One difficulty that all landscape photographers run into is that very often you'll find a good foreground subject with a very ho-hum sky. And nothing ruins a good landscape like a boring sky. If you happen to live near a particular scene and can return when the sky is more dramatic, that's fine. But what if you're traveling and find a really great scene but it has a boring sky?
Replacing the sky in a landscape is a pretty simple editing chore and even the most basic programs will let you do it. Even more fun, you can shoot the landscape part of the scene in one locale and the sky from somewhere else. In the scene here, the rock formation was shot in the Valley of the Gods in southern Utah and the sky was shot in Florida! Putting them together in Photoshop took me all of fiftteen minutes.
You really only need two things: a landscape scene that needs a new sky and a good shot of a colorful sky (just the sky, no foreground subjects). To replace the sky you merely select the sky that you don't want using a selection tool (the "magic wand" in Photoshop and Photoshop Elements works best) and delete it. This works best if you have a very simple foreground/horizon shape, as I did with the rock formation.
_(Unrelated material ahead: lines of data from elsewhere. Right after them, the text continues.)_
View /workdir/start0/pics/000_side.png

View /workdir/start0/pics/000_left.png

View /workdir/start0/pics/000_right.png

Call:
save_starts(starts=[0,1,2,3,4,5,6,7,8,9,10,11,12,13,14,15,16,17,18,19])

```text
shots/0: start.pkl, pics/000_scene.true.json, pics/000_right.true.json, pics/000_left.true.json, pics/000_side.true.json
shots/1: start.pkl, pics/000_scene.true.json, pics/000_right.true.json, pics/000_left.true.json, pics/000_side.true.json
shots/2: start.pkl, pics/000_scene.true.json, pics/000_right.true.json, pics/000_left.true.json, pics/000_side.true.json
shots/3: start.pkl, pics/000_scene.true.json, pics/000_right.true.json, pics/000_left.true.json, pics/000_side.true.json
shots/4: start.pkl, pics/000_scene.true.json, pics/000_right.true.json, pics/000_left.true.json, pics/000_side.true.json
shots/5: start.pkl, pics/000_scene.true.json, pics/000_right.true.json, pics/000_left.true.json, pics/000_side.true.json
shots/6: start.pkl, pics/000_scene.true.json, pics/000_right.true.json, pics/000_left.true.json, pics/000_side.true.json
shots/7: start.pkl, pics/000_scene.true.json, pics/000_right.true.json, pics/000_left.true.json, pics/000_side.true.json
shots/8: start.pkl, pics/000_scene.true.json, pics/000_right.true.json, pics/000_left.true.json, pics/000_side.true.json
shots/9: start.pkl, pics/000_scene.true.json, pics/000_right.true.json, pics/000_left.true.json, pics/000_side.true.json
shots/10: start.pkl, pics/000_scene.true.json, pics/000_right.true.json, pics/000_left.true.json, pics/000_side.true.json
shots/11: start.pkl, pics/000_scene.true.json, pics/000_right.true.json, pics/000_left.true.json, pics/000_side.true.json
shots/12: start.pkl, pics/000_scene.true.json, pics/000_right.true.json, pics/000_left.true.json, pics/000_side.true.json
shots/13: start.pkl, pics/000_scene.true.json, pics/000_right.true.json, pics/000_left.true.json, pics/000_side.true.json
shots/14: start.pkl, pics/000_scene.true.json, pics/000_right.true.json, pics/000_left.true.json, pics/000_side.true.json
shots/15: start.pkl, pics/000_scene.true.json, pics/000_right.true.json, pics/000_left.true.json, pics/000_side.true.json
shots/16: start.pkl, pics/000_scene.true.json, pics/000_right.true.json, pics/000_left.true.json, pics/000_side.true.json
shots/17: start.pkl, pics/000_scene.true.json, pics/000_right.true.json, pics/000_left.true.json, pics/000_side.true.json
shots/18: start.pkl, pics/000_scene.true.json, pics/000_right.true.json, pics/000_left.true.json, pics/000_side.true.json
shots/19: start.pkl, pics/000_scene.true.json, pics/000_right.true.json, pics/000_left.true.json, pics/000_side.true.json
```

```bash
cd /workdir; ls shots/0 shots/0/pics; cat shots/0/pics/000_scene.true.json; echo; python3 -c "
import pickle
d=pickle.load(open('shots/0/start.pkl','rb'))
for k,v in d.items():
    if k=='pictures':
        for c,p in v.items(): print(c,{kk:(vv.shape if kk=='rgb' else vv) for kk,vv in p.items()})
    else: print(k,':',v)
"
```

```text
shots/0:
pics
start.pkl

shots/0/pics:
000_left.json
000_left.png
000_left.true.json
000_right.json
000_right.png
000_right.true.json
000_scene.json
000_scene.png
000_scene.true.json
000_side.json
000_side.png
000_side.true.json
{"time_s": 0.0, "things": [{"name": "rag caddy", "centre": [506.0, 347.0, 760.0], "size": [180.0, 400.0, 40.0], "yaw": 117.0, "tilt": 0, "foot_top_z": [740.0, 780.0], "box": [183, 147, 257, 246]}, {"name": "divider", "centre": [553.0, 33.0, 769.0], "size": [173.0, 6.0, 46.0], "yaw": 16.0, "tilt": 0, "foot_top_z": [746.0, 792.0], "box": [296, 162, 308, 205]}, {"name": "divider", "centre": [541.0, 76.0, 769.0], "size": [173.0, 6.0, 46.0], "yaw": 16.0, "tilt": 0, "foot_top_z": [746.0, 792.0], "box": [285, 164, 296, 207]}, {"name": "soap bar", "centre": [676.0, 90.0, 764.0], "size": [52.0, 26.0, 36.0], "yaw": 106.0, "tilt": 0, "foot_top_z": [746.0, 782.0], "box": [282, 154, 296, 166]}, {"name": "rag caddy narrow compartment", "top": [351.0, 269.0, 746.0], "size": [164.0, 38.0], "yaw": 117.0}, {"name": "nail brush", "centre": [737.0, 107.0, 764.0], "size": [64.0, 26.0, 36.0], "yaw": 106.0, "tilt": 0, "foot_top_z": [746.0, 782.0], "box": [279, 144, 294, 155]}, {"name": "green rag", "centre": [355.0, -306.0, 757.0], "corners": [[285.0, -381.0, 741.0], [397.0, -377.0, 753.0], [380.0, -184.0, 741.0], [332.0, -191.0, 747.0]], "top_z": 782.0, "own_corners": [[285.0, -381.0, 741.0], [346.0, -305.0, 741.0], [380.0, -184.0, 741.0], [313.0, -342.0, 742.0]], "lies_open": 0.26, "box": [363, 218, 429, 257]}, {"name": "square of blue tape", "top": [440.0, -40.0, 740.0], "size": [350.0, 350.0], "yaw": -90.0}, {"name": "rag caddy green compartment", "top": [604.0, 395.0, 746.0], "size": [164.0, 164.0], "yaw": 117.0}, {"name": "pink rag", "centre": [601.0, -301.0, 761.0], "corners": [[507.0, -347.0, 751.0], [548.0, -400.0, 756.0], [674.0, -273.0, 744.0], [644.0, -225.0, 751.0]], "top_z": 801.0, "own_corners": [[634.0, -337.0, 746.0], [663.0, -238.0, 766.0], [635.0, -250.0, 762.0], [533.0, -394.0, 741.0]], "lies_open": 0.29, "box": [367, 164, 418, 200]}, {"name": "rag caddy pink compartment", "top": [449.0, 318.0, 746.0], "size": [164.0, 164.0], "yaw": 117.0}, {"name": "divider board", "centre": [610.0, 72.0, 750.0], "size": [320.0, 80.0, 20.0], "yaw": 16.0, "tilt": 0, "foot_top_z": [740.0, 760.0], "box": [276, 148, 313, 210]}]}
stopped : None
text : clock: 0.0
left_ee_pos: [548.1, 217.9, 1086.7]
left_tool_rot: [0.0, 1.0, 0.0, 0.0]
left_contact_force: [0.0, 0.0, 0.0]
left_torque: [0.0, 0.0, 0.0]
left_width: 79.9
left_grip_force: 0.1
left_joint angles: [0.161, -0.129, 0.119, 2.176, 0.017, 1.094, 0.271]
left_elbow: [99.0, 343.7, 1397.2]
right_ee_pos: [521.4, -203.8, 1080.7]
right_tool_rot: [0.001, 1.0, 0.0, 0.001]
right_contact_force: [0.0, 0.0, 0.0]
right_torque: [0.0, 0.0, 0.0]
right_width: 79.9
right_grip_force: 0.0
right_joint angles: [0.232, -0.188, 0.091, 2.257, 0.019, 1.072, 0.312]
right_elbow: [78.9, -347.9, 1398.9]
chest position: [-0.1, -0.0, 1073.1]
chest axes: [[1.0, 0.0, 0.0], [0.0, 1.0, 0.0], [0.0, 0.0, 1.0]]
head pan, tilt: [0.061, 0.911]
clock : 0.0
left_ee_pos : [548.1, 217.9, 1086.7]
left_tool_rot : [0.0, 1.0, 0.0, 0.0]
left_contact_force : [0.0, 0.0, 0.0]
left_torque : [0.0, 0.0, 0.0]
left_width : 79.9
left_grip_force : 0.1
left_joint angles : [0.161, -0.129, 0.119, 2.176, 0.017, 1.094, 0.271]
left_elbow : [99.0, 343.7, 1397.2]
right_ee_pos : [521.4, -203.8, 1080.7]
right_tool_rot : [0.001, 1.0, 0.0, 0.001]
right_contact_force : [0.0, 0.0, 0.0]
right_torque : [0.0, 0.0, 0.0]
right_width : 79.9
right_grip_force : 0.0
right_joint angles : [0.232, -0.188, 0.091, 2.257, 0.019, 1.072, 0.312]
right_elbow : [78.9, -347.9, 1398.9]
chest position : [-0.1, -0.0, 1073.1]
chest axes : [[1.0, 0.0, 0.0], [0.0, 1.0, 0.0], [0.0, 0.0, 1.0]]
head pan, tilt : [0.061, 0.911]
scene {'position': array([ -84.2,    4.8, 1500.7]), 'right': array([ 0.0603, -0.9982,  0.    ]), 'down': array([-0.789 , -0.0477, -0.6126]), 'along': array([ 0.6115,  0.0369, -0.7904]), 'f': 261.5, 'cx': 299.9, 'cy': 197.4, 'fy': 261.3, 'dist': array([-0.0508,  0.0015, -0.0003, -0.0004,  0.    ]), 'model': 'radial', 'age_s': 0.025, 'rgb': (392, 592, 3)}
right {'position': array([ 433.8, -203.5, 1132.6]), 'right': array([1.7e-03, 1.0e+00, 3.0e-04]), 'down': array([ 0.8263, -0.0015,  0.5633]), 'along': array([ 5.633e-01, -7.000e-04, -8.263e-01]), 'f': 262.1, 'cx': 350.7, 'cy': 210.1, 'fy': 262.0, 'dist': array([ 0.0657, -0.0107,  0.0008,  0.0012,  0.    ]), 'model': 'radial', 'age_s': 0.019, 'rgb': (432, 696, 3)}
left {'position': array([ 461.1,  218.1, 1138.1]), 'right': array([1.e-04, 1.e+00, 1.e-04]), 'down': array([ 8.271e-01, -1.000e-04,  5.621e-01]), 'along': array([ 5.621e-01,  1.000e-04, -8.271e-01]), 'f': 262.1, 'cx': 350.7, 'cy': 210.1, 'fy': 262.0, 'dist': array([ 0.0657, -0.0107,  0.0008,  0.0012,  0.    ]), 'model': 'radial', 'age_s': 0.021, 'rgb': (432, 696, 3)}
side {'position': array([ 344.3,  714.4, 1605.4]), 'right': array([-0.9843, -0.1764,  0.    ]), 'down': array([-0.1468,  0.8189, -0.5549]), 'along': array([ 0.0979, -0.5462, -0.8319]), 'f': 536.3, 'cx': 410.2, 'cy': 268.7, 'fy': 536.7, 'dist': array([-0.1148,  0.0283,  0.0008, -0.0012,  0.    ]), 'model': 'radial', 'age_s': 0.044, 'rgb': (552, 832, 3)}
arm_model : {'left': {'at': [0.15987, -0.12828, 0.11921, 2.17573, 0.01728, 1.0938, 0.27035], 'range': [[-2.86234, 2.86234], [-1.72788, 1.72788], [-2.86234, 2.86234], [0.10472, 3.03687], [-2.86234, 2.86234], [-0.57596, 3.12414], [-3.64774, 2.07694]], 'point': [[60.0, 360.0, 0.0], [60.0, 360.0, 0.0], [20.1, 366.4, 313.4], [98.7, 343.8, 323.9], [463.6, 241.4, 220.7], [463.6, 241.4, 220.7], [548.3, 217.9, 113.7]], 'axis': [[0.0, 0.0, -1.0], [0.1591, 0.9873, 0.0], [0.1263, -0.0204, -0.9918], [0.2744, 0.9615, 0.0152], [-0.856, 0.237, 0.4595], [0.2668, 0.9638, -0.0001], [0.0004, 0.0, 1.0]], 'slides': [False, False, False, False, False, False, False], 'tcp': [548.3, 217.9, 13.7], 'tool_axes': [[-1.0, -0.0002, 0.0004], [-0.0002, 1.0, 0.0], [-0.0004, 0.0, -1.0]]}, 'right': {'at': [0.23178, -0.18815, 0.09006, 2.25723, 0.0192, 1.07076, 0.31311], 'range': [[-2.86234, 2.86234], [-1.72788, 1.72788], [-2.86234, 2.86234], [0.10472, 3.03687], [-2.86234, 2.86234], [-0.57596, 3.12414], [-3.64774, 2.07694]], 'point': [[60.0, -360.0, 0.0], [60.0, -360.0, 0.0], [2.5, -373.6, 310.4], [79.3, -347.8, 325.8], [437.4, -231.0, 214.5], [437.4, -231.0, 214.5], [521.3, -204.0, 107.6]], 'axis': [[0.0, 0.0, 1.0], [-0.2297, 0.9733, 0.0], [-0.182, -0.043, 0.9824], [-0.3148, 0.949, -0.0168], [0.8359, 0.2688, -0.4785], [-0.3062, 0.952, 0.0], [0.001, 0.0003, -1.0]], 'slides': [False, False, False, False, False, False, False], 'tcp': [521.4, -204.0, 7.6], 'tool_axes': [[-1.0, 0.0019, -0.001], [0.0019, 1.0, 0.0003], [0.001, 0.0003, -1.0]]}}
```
Then you open the shot of just the sky, use the "select all" command (Command A on a Mac, Control A on a PC), use the "copy" command to copy that sky and then use the "paste into" command to past the dramatic sky into the area where the blah sky was. It's much simpler to do than to describe and with a little playing and patience you'll be successful on your first attempts.
There is a very detailed step-by-step tutorial on my site. Start collecting sky shots when you see them (clouds, sunsets, etc.) and save them to give new life to your otherwise great landscapes.